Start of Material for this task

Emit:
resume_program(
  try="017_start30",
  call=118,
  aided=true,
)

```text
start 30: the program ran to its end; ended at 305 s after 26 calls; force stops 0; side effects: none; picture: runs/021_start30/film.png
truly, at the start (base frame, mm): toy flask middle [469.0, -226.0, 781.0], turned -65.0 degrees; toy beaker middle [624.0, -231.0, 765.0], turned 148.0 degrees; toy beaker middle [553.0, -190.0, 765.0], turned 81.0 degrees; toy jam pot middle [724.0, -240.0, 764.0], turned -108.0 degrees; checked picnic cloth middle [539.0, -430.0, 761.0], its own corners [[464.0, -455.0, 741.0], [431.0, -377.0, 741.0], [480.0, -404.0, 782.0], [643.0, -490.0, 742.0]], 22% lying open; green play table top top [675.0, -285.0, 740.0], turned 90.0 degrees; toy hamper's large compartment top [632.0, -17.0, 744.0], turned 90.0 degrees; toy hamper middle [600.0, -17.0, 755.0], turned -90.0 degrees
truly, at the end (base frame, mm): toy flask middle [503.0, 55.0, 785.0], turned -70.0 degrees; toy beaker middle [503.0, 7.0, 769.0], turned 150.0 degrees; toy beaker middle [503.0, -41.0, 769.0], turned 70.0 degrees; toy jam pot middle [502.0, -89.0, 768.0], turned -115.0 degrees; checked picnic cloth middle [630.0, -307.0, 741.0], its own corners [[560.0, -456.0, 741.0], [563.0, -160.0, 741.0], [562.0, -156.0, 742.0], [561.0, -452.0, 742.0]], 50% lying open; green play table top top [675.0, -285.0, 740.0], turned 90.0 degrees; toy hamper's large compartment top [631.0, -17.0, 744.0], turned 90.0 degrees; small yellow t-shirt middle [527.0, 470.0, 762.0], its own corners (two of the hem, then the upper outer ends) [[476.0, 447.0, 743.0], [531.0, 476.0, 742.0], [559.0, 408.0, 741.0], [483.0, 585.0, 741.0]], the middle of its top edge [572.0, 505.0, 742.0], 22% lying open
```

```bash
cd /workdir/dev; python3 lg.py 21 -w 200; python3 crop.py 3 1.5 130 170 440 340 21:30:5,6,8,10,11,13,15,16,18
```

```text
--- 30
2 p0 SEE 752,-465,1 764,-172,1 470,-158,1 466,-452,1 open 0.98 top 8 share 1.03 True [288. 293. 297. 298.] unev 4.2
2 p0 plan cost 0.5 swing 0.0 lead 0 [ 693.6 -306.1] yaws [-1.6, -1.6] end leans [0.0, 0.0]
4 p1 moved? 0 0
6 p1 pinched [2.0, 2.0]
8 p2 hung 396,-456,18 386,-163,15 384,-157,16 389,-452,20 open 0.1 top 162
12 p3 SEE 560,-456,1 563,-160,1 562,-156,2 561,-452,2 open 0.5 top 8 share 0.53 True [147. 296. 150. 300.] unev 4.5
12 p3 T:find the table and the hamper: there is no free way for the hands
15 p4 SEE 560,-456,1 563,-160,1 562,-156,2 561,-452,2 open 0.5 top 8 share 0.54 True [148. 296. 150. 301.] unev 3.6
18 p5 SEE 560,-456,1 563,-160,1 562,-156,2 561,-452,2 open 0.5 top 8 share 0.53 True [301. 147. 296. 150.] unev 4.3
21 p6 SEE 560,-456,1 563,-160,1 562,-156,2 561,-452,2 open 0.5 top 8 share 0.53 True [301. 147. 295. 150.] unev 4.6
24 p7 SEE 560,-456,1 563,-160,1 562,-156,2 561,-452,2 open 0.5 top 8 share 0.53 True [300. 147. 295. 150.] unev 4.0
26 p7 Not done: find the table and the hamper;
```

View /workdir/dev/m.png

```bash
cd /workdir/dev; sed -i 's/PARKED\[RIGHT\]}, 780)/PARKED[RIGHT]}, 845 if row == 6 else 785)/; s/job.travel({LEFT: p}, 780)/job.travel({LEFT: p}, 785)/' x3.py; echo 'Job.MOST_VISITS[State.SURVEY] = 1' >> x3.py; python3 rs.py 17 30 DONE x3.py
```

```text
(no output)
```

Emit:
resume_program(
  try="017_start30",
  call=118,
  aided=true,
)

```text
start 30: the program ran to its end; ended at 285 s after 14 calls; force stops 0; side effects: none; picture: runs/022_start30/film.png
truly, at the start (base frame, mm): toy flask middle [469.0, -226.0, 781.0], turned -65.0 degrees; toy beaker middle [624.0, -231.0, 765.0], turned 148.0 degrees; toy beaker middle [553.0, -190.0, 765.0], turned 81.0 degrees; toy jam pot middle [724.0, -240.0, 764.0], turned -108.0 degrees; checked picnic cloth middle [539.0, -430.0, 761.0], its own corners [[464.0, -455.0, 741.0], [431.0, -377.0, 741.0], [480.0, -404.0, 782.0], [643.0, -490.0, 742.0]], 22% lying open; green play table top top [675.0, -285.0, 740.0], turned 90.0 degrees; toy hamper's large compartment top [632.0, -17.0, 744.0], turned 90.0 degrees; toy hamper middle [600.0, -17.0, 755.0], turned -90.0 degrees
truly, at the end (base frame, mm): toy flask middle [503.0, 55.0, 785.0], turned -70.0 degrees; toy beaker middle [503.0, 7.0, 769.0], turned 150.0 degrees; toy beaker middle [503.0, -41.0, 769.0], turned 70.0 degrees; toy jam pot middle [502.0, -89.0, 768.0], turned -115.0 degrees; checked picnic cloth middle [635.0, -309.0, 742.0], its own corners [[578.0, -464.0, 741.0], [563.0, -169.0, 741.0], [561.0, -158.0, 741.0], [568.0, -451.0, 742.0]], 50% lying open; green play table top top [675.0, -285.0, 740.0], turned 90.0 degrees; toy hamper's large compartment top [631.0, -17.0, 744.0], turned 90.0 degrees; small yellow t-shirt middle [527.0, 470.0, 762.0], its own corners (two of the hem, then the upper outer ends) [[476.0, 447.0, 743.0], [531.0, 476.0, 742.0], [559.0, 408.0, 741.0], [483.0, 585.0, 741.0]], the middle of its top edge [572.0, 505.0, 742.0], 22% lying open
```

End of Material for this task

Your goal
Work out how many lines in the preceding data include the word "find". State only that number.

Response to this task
2